Opinion
12790 Index No. 850260/18 Case No. 2020-02981
01-05-2021
Sanders Gutman & Brodie, P.C., Hartsdale (Jordan Brodie of counsel), for appellants. Parker Ibrahim & Berg LLP, New York (Brian A. Turetsky of counsel), for respondent.
Sanders Gutman & Brodie, P.C., Hartsdale (Jordan Brodie of counsel), for appellants.
Parker Ibrahim & Berg LLP, New York (Brian A. Turetsky of counsel), for respondent.
Webber, J.P., Singh, Kennedy, Shulman, JJ.
Order, Supreme Court, New York County (Arlene P. Bluth, J.), entered December 20, 2019, which, inter alia, granted plaintiff's motion for summary judgment and denied defendants' cross motion to dismiss the complaint, unanimously affirmed, without costs.
Plaintiff established prima facie that it was entitled to foreclose on the mortgage.
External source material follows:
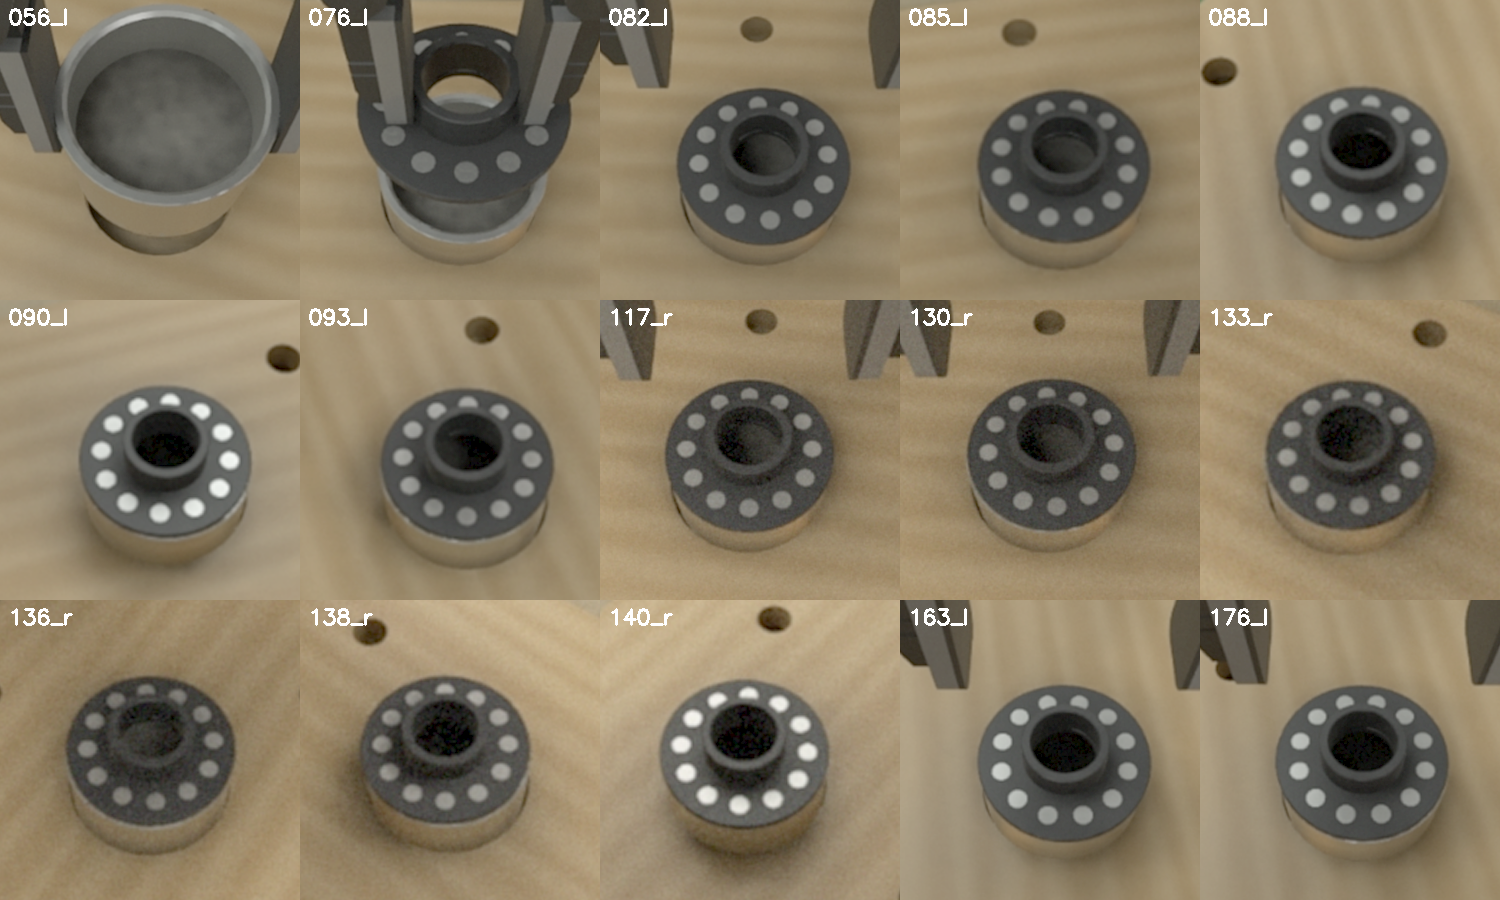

It attached the indorsed note, mortgage, assignment of mortgage and proof of the default through the affidavit of a mortgage loan servicer employee with personal knowledge (see Bank of N.Y. Mellon v. Knowles, 151 A.D.3d 596, 57 N.Y.S.3d 473 [1st Dept. 2017] ; see also Aurora Loan Servs., LLC v. Taylor, 25 N.Y.3d 355, 361, 12 N.Y.S.3d 612, 34 N.E.3d 363 [2015] ).
Plaintiff demonstrated its compliance with the notice requirements of RPAPL 1304 by submitting copies of the notices with an affidavit by the loan servicer's employee stating, based on her review of the loan servicer's records, the notice of default and 90–day foreclosure notice were mailed to defendant in accordance with the provisions of the mortgage and RPAPL (see Deutsche Bank Natl. Trust Co. v. Al Rasheed, 169 A.D.3d 532, 92 N.Y.S.3d 637 [1st Dept. 2019] ).
In "an action of an equitable nature, the recovery of interest is within the court's discretion. The exercise of that discretion will be governed by particular facts in each case," including wrongful conduct by either party ( South Shore Fed. Sav. & Loan Assn. v. Shore Club Holding Corp., 54 A.D.2d 978, 978, 389 N.Y.S.2d 29 [2d Dept. 1976] [internal quotation marks and ellipsis omitted] ). Here, the motion court providently exercised its discretion in declining to limit interest, as there is no indication that plaintiff engaged in any wrongful conduct that would warrant such action (see U.S. Bank Nat. Assn. v. Zembova, 137 A.D.3d 1010, 1011, 27 N.Y.S.3d 611 [2d Dept. 2016] ).
We have considered defendants' remaining arguments and find them unavailing.